While the federal government rates facilities on a variety of factors including nursing staff levels, medical issues arising from care, and other matters, the ratings, ranging from 1 to 5 with 5 being the best, are of little help in family decision-making. Oftentimes after family finances are evaluated the options of available locations are limited to a small handful of facilities on the lower end of the ratings scale.

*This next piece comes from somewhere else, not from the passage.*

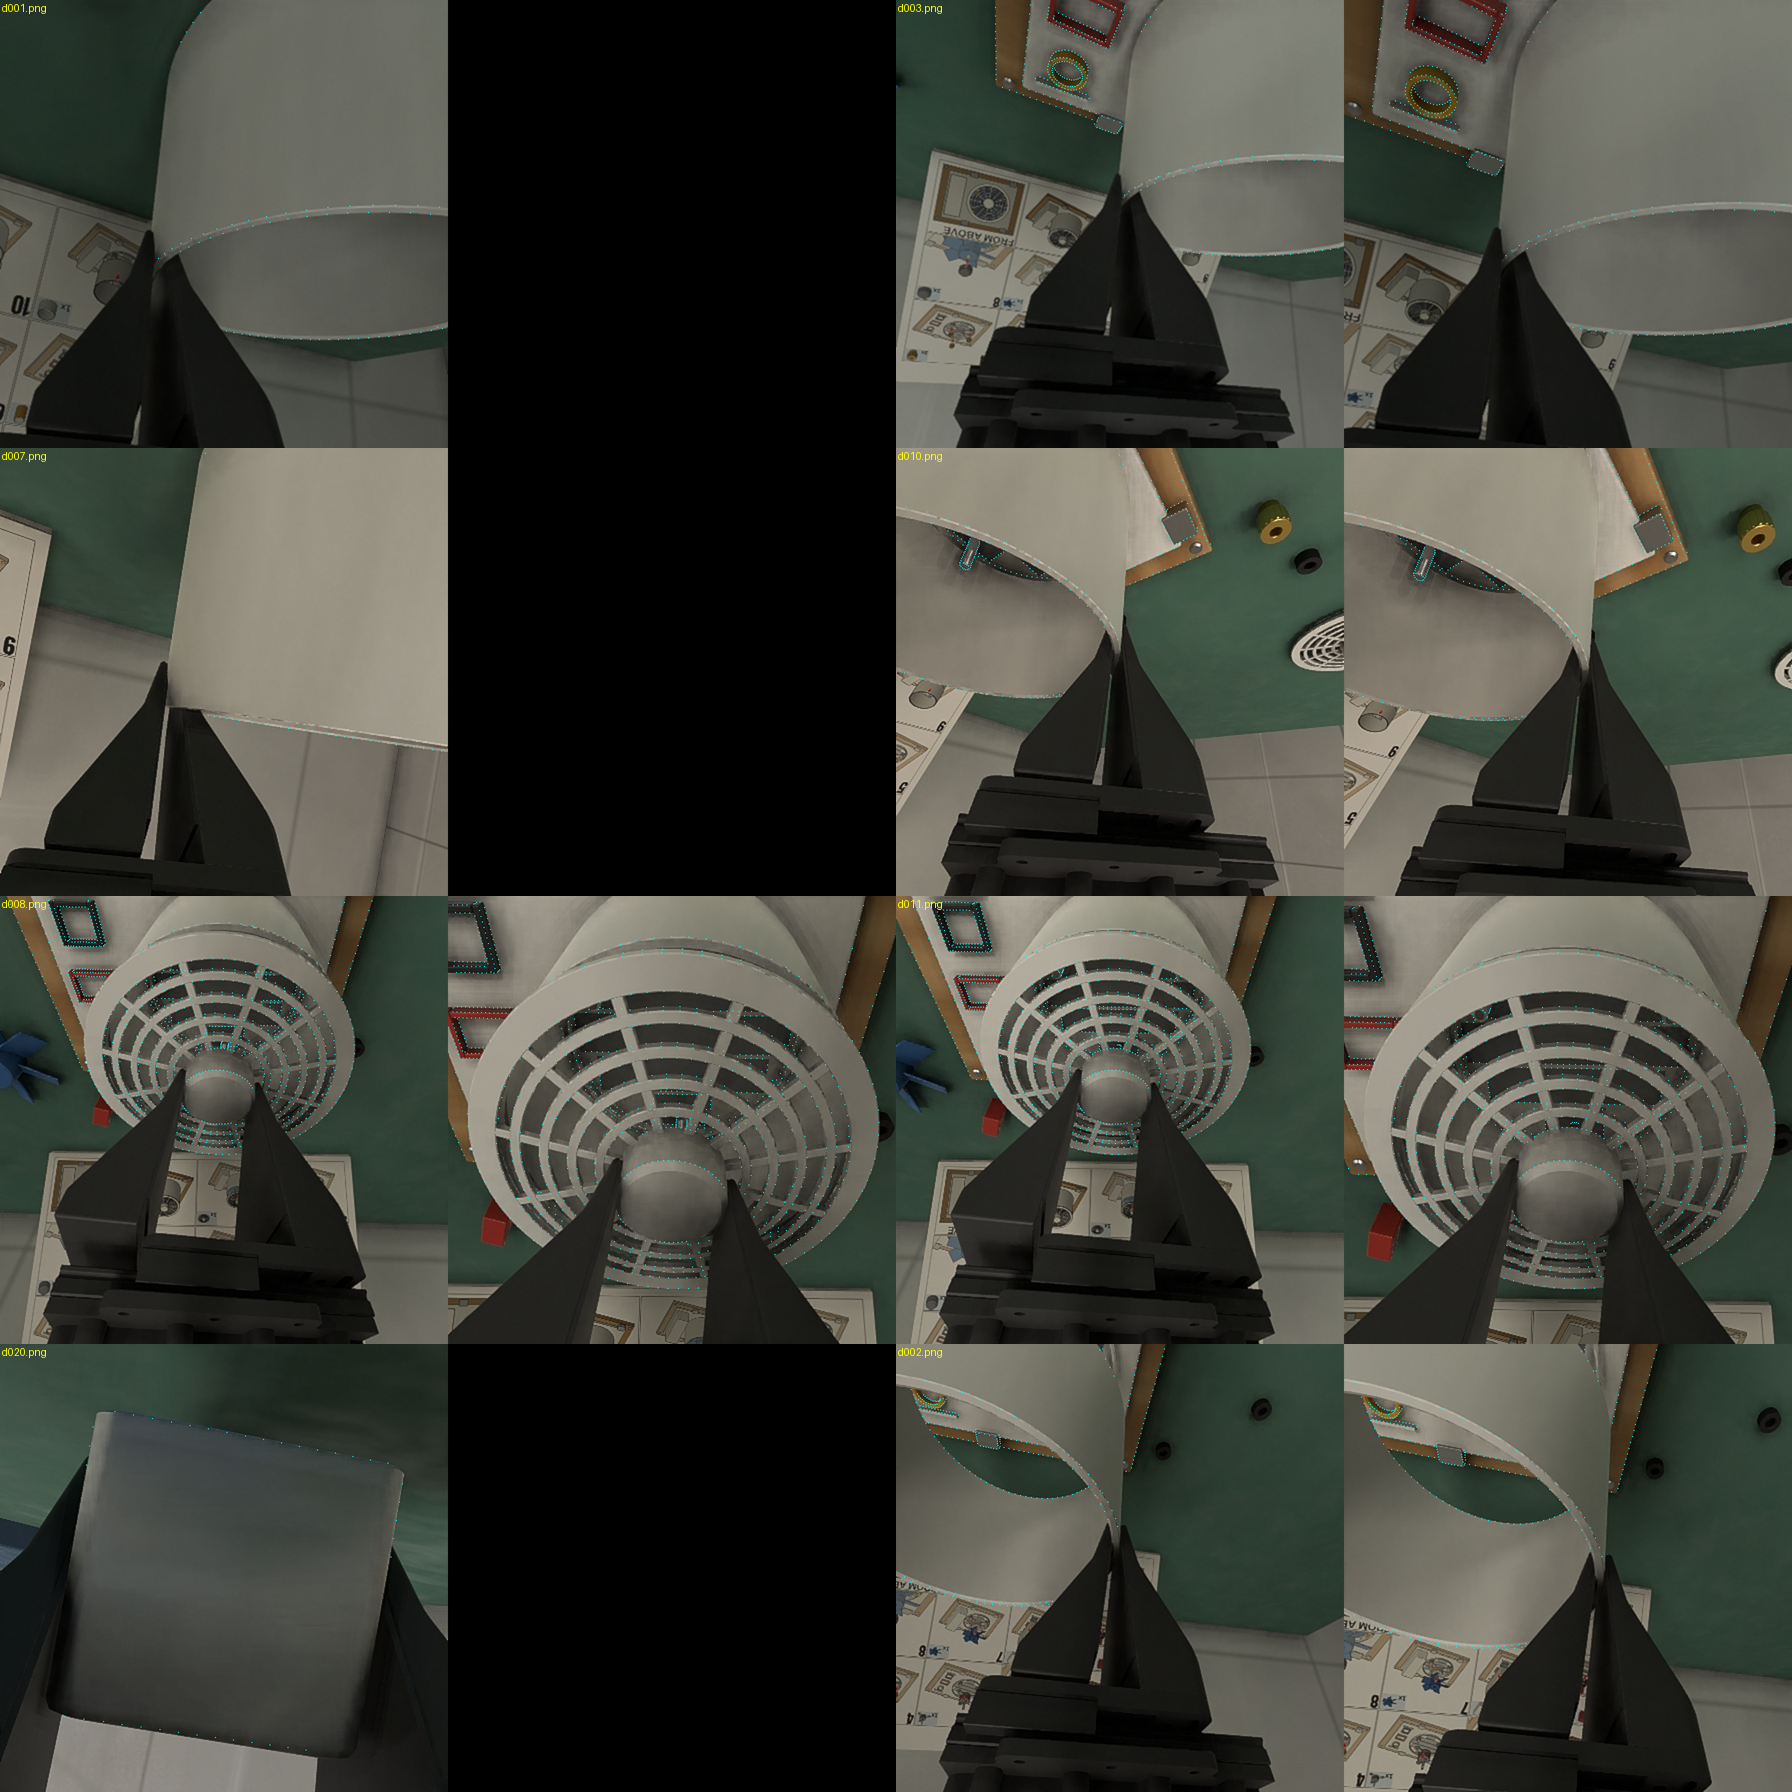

Seventy percent of the nursing homes in the United States are privately owned. Hedge funds have frequently purchased the physical location, the business or both.  Hedge funds are not a charity.  The brochures and the TV ads always present wonderful images of the facilities and their levels of care.  Reality doesn’t really sell well.  The actual level of care can demonstrate a stark example of where management’s priorities are.

The Buffalo News in 2018 reported on poor state oversight of nursing facilities.

New York State gave licenses to operate at least 10 Buffalo area nursing homes in the last decade to new owners who had been fined for providing poor care to residents at other nursing homes.

Advocates for nursing home residents say the state must do more to prevent nursing home owners providing low-quality care from buying more long-term care facilities…

Sixteen of the 47 nursing homes in Erie and Niagara counties have been bought since 2007 by for-profit, out-of-town owners. Many of those homes are among the region’s worst rated.

The state allowed some of the out-of-town investors to buy more nursing homes, despite poor ratings and state and federal fines totaling at least $325,000 at ones they already operated…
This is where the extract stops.